IEnumerator Shoot() {
    yield return new WaitForSeconds(5f);

    while (true) {
        // shoot stuff
        yield return new WaitForSeconds(2f);
    }
}

InvokeRepeating is easier to learn and use, but, obviously, can only do things at regular intervals. Any weird multi-step, fade-wait-unfade stuff, you have to use a coroutine for (not because of a rule – because there’s no way to twist InvokeRepeat to do that stuff.) I’d say, anything you can use InvokeRepeating for, go ahead and do that.

I’d guess that InvokeRepeating is really just running StartCoroutine for you, with a free “every X seconds” delay. So it really makes no difference which you use.

I found this on a comment of a gamasutra article: “The Invoke* functions are implemented by using reflection. Reflection have very huge overhead when calling and should be avoided. Coroutine, on the other hand, has very little or no overhead (depending on which StartCoroutine version you using), so, it is a better alternative for Invoke*.”

In addition to what others have said (Invoke using reflection which causes a significant impact on performance, and being extremely error prone by using strings to call methods), there is another very big issue: Invoke and InvokeRepeating are based on Time.timeScale.

So if you use them, for example, in a settings menu that is shown during pause, with pause being implemented by setting Time.timeScale to 0, methods called by invoke will simply never be called because the time never “passes”.

So, I would strongly recommend to never use Invoke or InvokeRepeating and always use Coroutines or another approach instead.

Hey There,

As emongev was saying Invoke uses reflection to call your functions. It’s not the fastest thing in the world but then again Unity runs on reflection. StartCoroutine uses and ienumerable and an ienumerator to iterate over a list of steps that you define.

One huge difference is that a Coroutine is a time share, meaning it acts like a thread even though it’s not. It allows you to wait for a process to finish without stopping execution of your project. When that process is done it picks up where it left off.

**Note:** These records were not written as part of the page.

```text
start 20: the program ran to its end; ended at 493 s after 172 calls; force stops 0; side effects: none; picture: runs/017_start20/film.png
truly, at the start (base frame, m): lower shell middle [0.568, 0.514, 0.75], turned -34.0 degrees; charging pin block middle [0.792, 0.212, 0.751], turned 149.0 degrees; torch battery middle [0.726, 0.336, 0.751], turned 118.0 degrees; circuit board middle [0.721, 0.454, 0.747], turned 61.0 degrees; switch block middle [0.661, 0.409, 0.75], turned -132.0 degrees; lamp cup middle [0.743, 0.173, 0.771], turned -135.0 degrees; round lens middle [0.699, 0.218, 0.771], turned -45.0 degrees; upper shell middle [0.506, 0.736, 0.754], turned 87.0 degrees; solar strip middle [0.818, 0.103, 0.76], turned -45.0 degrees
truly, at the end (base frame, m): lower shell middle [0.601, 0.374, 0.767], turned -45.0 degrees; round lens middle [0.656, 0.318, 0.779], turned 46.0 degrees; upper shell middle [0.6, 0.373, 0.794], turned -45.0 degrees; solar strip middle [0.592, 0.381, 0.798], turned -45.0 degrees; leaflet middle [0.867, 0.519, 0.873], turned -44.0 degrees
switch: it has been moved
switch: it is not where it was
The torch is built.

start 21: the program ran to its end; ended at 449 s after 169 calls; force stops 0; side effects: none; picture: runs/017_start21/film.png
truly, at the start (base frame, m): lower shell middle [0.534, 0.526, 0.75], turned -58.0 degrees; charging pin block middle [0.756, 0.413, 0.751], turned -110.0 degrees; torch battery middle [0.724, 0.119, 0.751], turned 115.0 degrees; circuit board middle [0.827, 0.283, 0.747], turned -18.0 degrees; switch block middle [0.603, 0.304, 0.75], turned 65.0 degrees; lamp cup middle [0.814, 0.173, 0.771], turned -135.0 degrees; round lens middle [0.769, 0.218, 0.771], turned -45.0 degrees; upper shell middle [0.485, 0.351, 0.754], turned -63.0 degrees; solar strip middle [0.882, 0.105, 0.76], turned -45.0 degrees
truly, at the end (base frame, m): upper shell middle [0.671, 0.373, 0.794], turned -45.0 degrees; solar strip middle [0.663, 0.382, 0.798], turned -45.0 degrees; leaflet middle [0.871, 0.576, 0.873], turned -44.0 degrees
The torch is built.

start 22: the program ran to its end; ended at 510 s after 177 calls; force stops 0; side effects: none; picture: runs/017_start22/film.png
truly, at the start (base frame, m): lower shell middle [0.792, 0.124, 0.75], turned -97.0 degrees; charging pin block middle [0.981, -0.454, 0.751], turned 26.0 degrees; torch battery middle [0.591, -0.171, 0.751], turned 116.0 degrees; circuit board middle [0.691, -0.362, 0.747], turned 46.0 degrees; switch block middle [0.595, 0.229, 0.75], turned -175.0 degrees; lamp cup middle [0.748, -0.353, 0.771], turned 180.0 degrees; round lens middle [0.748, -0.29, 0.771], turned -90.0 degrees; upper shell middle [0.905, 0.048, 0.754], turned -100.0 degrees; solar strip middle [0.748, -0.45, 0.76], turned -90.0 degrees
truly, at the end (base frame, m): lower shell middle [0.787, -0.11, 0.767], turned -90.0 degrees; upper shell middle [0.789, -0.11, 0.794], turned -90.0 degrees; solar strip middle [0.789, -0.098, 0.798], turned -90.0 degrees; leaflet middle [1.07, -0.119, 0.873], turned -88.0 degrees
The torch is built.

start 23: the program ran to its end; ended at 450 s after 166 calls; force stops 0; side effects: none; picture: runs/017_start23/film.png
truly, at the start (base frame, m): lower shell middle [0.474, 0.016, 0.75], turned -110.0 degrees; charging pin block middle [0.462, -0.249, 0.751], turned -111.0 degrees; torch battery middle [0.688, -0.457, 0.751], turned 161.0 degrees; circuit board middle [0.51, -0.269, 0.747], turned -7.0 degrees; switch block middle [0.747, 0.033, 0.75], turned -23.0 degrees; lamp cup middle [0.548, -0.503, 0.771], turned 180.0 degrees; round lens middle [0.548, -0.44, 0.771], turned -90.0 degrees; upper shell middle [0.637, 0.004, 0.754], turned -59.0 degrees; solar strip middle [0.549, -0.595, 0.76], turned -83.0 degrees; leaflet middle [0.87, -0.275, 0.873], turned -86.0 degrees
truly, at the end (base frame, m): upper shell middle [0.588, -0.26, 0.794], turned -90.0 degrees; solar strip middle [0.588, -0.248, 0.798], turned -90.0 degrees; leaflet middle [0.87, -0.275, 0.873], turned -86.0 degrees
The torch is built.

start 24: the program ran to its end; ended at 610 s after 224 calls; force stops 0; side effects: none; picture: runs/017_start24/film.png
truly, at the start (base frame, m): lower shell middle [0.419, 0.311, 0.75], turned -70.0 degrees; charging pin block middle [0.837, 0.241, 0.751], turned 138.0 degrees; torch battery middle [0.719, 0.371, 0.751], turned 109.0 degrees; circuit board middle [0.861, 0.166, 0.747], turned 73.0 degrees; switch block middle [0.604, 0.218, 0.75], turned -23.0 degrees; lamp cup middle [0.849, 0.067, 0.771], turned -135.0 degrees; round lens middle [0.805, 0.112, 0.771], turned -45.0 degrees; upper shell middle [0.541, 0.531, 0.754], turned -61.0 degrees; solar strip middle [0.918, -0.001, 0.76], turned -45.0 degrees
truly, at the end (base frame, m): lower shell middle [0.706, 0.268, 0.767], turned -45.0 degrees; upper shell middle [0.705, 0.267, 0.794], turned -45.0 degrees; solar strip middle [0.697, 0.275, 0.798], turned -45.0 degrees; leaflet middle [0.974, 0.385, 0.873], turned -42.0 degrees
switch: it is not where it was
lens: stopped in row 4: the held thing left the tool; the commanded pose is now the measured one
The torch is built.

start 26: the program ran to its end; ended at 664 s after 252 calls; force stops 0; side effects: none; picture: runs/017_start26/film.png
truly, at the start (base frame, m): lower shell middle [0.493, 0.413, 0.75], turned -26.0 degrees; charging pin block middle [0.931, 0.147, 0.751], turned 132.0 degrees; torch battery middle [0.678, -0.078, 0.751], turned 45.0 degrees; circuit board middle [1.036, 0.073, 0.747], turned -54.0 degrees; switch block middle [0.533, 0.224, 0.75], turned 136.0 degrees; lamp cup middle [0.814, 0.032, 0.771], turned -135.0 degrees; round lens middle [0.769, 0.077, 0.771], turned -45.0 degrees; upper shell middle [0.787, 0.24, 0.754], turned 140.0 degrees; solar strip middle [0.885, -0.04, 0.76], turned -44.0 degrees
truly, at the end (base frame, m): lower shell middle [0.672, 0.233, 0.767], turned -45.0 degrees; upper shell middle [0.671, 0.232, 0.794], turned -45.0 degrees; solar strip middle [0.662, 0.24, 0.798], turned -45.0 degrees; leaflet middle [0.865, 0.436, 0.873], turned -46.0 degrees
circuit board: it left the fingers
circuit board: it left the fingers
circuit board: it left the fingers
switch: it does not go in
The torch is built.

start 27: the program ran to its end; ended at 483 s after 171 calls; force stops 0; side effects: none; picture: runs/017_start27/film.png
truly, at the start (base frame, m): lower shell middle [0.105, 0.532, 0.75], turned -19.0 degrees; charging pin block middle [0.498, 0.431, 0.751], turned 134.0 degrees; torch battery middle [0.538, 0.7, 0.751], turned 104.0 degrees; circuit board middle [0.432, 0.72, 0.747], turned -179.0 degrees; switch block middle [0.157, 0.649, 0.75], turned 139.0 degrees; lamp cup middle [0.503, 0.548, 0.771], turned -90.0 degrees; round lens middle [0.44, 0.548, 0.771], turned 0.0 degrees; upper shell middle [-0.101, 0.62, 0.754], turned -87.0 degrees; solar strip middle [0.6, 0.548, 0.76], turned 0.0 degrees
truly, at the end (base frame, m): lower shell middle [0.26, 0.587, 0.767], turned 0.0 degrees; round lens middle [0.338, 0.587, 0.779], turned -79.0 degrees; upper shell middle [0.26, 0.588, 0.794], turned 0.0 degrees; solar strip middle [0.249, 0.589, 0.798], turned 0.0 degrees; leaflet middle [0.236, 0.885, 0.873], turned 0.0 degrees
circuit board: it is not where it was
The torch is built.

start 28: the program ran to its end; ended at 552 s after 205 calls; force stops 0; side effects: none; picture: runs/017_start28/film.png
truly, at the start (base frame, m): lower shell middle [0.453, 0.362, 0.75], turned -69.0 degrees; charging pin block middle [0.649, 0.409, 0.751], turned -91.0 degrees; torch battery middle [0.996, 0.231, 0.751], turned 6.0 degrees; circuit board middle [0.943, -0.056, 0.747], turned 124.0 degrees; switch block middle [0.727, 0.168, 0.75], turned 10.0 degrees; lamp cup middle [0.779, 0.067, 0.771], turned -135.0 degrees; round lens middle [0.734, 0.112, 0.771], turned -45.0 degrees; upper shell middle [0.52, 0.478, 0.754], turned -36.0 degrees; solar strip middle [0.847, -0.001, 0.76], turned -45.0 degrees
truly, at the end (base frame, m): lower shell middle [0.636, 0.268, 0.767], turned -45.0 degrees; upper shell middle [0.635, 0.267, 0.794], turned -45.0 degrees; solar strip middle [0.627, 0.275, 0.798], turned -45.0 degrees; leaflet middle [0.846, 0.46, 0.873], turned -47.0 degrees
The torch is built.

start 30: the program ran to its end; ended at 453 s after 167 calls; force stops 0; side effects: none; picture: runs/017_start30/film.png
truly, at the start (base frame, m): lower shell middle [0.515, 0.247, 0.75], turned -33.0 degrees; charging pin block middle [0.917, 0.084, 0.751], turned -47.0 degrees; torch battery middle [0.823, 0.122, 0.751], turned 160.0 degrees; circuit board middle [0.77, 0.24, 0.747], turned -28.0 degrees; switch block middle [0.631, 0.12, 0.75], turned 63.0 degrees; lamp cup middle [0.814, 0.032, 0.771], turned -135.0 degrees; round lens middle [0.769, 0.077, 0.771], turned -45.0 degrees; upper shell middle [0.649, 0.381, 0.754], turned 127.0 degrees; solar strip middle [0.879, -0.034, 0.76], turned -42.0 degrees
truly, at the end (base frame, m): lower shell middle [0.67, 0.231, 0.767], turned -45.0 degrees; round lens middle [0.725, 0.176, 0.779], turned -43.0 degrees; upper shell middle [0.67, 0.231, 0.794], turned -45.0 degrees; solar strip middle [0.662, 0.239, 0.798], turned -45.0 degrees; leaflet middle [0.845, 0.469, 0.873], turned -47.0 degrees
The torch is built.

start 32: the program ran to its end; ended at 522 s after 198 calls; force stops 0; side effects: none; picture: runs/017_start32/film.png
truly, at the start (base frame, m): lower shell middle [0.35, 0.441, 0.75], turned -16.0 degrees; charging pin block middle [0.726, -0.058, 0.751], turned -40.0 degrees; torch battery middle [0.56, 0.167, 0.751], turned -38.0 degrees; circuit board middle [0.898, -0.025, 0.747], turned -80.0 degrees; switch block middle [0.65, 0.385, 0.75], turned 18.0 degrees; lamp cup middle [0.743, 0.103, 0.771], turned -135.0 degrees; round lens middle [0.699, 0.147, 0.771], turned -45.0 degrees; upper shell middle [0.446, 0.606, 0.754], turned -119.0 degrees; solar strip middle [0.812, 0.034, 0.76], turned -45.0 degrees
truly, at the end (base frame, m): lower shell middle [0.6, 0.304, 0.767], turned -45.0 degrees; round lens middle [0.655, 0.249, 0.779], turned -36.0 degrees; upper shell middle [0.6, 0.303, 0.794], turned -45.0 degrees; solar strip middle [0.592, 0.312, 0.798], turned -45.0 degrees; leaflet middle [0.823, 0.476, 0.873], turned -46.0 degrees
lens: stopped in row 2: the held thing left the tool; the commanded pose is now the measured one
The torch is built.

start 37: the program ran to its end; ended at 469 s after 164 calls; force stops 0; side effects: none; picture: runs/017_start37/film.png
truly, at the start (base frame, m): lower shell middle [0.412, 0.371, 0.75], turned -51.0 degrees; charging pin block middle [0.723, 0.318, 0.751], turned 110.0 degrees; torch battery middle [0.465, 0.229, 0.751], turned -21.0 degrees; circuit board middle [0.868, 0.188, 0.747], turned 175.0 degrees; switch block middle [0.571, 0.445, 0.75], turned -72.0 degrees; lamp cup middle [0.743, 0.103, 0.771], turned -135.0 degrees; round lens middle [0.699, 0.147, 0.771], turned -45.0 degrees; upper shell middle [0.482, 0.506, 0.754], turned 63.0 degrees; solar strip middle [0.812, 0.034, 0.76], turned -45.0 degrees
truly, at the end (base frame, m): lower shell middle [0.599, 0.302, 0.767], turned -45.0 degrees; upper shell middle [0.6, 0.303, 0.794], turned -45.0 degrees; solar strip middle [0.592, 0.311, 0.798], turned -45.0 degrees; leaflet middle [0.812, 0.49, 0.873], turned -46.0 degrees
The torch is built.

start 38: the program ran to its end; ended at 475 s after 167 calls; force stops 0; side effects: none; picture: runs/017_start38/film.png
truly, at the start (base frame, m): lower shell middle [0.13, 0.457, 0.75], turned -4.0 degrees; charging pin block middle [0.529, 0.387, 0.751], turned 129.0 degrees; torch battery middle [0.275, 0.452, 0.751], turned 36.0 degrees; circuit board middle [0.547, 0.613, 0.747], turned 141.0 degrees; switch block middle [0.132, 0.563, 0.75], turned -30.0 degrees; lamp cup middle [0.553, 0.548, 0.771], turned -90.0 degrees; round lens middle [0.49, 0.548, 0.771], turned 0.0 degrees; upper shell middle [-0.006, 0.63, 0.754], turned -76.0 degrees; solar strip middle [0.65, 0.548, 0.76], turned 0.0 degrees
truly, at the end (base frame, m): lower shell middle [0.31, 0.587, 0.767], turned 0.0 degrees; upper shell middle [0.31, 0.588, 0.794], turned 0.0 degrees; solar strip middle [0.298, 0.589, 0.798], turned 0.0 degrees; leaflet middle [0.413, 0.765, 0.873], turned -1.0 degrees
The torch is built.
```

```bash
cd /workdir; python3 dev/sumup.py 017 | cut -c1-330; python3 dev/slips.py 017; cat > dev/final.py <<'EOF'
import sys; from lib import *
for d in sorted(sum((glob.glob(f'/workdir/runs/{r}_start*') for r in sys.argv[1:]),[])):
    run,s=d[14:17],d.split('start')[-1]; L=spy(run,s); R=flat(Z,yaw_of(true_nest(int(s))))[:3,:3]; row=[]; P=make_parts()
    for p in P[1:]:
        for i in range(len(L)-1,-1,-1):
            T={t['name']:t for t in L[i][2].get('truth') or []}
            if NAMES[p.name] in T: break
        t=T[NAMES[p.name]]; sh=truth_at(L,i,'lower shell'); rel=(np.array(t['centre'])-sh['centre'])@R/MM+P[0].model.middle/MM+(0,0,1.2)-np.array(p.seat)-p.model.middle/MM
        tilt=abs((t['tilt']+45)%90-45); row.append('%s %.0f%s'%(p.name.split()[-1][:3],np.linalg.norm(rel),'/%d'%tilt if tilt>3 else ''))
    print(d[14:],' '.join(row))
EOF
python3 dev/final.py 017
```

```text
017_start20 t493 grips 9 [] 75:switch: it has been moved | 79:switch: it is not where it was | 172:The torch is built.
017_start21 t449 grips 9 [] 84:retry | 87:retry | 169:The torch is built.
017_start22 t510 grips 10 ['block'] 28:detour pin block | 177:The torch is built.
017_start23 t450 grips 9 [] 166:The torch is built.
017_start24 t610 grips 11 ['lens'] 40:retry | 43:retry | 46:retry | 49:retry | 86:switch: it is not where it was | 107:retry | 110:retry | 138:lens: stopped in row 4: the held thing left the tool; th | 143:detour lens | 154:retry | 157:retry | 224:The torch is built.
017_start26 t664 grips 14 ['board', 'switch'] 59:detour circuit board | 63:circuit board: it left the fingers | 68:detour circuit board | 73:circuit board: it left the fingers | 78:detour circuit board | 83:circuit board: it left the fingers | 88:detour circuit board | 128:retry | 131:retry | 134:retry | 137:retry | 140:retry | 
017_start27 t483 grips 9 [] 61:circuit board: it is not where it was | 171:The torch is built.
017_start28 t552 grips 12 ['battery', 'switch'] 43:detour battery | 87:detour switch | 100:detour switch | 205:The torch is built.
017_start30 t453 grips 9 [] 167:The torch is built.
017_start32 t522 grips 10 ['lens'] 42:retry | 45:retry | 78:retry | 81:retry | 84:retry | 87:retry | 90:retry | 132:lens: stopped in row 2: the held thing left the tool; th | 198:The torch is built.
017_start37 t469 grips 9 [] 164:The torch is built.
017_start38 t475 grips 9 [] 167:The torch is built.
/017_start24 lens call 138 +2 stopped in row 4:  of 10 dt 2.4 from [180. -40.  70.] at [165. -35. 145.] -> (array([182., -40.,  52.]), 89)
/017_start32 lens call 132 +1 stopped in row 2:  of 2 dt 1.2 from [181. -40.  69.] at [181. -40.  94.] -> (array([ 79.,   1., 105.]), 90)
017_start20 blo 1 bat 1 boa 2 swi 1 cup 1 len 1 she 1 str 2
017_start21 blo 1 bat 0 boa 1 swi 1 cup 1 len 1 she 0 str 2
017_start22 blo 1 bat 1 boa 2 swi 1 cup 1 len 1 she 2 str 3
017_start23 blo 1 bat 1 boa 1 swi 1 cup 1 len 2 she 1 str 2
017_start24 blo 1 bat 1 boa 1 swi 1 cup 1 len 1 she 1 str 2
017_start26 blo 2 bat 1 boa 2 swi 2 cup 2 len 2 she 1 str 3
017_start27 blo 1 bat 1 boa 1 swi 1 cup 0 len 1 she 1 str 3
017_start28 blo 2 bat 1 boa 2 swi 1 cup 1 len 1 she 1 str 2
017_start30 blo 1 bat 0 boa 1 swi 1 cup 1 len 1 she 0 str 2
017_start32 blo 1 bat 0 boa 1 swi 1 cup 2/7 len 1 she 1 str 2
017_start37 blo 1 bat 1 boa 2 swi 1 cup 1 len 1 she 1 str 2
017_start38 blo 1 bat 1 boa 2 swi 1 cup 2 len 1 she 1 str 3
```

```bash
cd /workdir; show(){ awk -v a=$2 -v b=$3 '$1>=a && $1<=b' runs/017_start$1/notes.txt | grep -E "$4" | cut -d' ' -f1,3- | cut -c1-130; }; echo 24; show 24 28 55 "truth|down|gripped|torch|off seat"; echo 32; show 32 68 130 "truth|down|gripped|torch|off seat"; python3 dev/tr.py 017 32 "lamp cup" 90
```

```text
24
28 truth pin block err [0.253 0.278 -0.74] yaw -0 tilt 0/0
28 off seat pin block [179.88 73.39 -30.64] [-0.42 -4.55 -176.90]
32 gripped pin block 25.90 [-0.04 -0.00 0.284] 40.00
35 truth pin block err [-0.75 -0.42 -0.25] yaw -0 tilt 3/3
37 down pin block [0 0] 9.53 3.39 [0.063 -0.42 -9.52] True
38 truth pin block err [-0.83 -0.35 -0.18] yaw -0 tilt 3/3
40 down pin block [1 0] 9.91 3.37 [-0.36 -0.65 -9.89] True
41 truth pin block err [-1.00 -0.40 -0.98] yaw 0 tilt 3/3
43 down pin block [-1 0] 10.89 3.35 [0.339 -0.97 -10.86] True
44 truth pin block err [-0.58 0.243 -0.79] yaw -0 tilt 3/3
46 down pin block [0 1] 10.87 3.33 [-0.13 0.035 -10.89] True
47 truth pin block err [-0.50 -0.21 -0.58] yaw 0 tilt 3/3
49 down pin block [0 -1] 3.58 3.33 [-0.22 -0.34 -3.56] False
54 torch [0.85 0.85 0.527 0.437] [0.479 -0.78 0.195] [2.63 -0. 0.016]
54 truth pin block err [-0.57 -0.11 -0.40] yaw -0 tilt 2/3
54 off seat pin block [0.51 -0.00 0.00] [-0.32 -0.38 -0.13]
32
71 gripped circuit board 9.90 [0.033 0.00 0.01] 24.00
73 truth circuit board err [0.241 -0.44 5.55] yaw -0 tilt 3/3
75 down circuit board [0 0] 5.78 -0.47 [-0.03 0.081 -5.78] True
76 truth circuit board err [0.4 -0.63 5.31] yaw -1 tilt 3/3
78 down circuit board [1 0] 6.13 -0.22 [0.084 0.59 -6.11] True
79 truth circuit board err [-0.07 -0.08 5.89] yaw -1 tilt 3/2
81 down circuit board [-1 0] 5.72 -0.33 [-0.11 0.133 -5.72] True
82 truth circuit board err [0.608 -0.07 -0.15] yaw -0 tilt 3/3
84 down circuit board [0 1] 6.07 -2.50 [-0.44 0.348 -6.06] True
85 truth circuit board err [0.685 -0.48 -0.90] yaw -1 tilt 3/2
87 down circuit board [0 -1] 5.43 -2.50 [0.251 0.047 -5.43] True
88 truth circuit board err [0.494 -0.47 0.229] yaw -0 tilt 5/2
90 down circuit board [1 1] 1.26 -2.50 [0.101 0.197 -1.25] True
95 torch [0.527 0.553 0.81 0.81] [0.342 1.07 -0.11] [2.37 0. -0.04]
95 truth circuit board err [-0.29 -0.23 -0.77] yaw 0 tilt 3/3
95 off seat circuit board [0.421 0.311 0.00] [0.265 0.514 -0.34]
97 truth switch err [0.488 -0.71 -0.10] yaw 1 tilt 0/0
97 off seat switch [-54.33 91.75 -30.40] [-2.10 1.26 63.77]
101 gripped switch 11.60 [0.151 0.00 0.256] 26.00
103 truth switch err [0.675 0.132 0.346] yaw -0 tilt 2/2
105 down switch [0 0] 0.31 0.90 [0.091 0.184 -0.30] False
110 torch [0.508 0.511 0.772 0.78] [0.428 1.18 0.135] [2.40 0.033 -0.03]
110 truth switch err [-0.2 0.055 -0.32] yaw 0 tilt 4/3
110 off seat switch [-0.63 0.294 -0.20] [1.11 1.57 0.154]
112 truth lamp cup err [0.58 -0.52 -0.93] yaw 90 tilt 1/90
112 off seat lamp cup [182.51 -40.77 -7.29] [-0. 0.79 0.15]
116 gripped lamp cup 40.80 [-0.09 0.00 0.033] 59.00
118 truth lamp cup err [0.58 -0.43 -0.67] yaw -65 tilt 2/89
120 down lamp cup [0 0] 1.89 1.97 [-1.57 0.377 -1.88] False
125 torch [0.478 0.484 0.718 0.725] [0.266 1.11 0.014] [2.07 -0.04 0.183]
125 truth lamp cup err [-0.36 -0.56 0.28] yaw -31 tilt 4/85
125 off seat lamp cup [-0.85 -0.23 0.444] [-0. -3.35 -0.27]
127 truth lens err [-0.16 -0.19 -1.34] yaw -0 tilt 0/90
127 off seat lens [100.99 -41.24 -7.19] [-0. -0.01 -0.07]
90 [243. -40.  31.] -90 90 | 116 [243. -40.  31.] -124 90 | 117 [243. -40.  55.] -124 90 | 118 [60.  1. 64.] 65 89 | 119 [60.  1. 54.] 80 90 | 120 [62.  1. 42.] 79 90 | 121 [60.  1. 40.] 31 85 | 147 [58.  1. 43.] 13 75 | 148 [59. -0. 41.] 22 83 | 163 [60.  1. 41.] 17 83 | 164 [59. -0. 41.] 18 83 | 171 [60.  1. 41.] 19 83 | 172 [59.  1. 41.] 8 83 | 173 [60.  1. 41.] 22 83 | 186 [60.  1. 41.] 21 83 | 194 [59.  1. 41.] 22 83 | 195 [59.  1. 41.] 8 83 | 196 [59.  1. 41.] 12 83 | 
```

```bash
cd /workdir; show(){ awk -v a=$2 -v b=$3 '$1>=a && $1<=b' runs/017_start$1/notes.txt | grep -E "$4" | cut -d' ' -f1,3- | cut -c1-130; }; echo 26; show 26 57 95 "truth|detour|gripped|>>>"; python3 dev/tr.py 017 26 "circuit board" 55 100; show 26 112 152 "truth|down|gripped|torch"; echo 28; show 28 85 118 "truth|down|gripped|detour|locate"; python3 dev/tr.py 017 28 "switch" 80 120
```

(Super basic explanation of what it really is doing)

.

** My Advice **

Never use Invoke or Invoke Repeating. It can make your code very difficult to debug. You can very easily implement a system using update.

Another consideration is code fragility. If you use InvokeRepeating() you have to pass the target method as a string. This means it’s a risk of a typo or future renaming of the target method.

Although StartCoroutine() can take the target method as a string, it can also take the coroutine as its argument. This is my recommended approach.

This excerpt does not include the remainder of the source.